Anti-fracking environmental groups including some involved in Colorado protests are getting millions in funding from a Bermuda firm with ties to – wait for it – Russian “oil interests and offshore money laundering schemes involving members of President Vladimir Putin’s inner circle.”

That’s according to a remarkable piece of investigative journalism by Lachlan Markay with the Washington Free Beacon.

Markay’s exhaustive report details how the money scheme has funneled funding in recent years to Fractivist groups like Food and Water Watch, Sierra Club, Natural Resources Defense Fund, League of Conservation Voters and the Center for American Progress.

With oil prices plunging as a result of a fracking-induced oil glut in the United States, experts say the links between Russian oil interests, secretive foreign political donors, and high-profile American environmentalists suggest Russia may be backing anti-fracking efforts in the United States.

The report goes on to describe key officials inside the shadowy Bermudan company:

One of those executives, Nicholas Hoskins, is a director at a hedge fund management firm that has invested heavily in Russian oil and gas. He is also senior counsel at the Bermudan law firm Wakefield Quin and the vice president of a London-based investment firm whose president until recently chaired the board of the state-owned Russian oil company Rosneft.

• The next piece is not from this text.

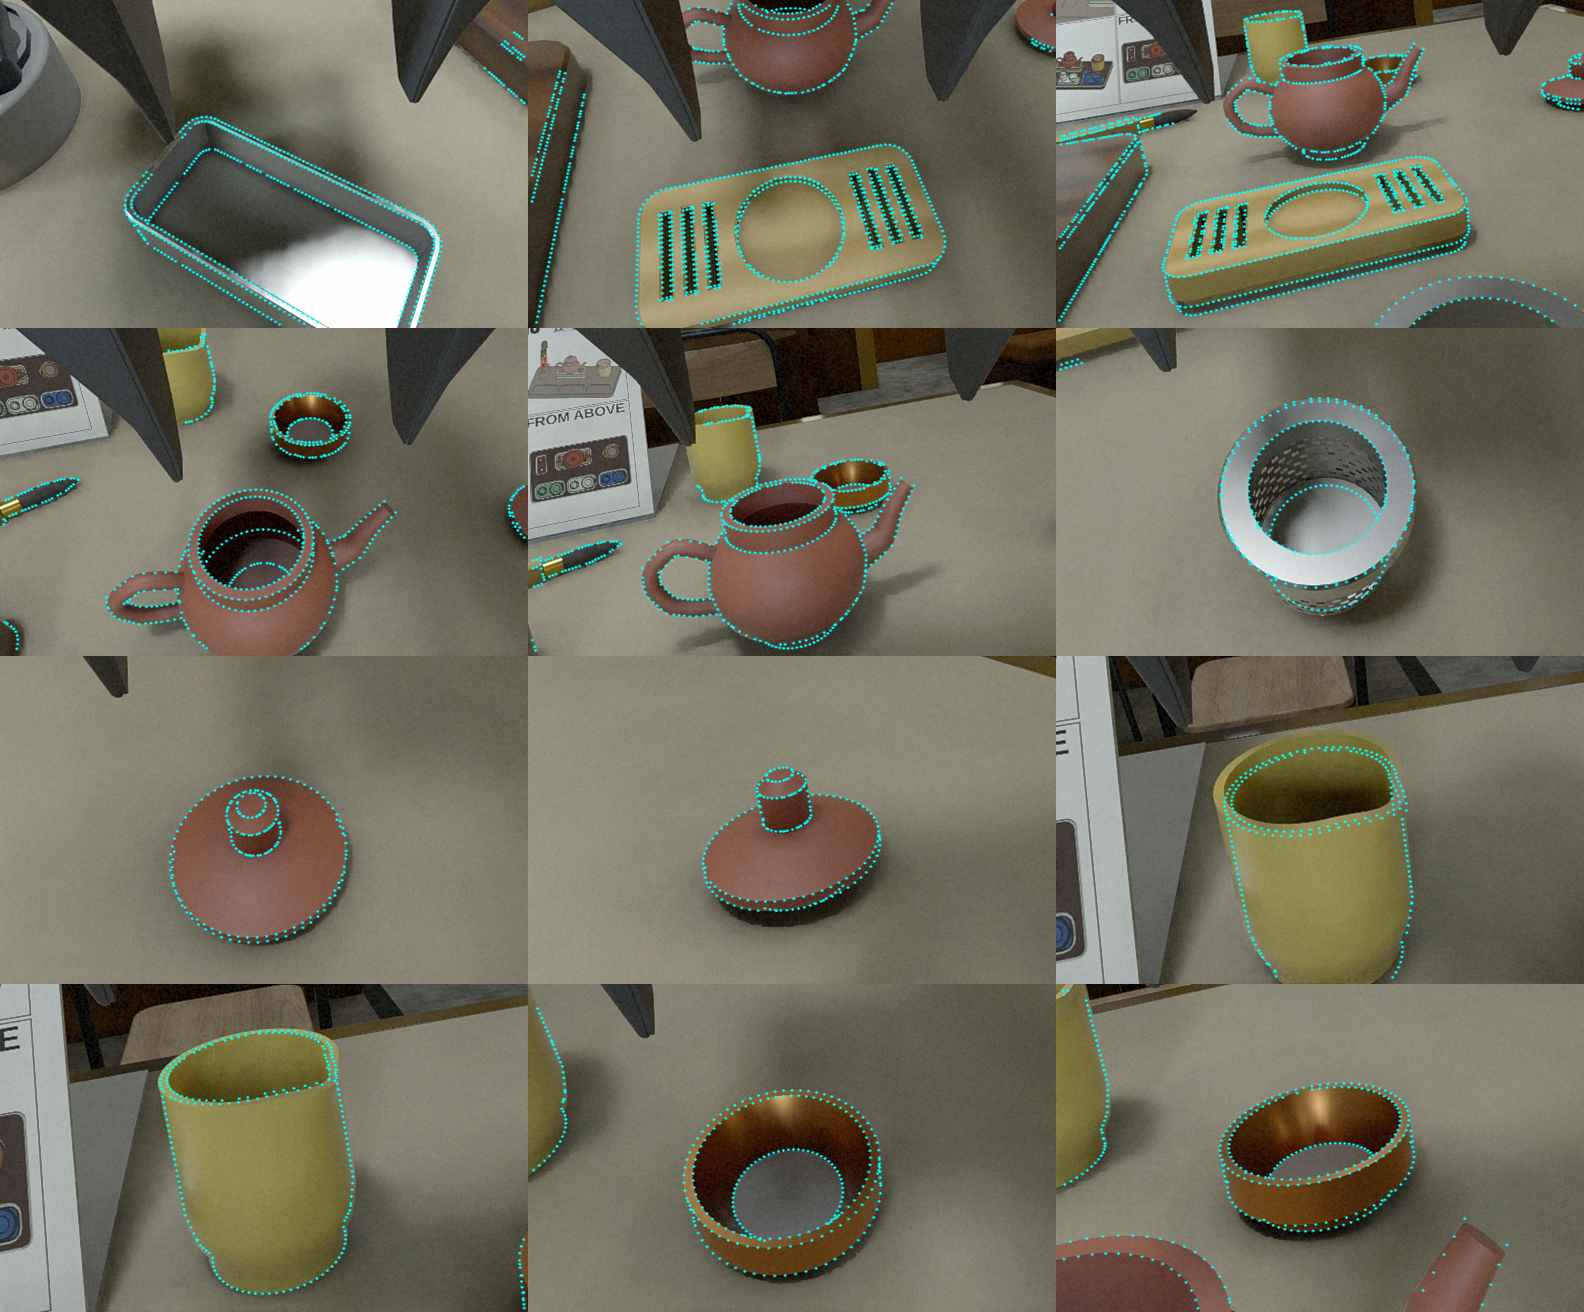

In addition to those roles, Hoskins is a director at a company called Klein Ltd. No one knows where that firm’s money comes from. Its only publicly documented activities have been transfers of $23 million to U.S. environmentalist groups that push policies that would hamstring surging American oil and gas production, which has hurt Russia’s energy-reliant economy.

The news report was sent to us by an alert reader, who made the obvious connection to anti-fracking activities in Colorado by out-of-country state environmentalists, like Food and Water Watch.

Most recently, we saw Weld County Jefferson High students, who were supposed to be on a learning field trip, protesting at the recent oil and gas task force meeting while holding anti-fracking signs.

This message brought to you by Mother Russia.

This message brought to you by Mother Russia.

Note the wording along the bottom of the signs that shows the glaring link to Food and Water Watch.

We also told you last year that Food and Water Watch was heavily involved in so-called local initiatives to ban fracking, describing them as a “national wolf among the local-coalition sheep.”

Turns out the wolves were of the international variety, loyal only to the oil produced by Mother Russia.

Proletarii vsex stran, soedinyajtes’!

Remember the failed attempt to ban fracking in Loveland? And the so-called citizens’ anti-fracking initiatives in Boulder, Broomfield and Fort Collins? Food and Water Watch along with the Sierra Club were among those pouring in shady resources.

Note the cast of characters during Tuesday night’s vote in Erie reported by Energy in Depth, which failed to ban fracking:

Frack Free Colorado, a group created by Food & Water Watch and other East Coast “ban fracking” organizations, is turning out activists to campaign against oil and gas development in Erie.

It has been suspected for several years that Russian oil interests were behind anti-fracking efforts in the U.S.; still we were a little surprised to see it so clearly, and finally linked in Markay’s reporting. It’s must read journalism.

Now it’s up to Congress to investigate this corruptive influence on American policy and politics. And although Greenies insist that their funding sources remain top secret, when that money is linked to foreign donors, the jig is up.

The revelation that Jefferson High students were unwittingly part of that scheme is also extremely disconcerting.

And, we’re still waiting on that report from school officials to explain how their students, during school hours, were roped into becoming foreign and domestic political pawns.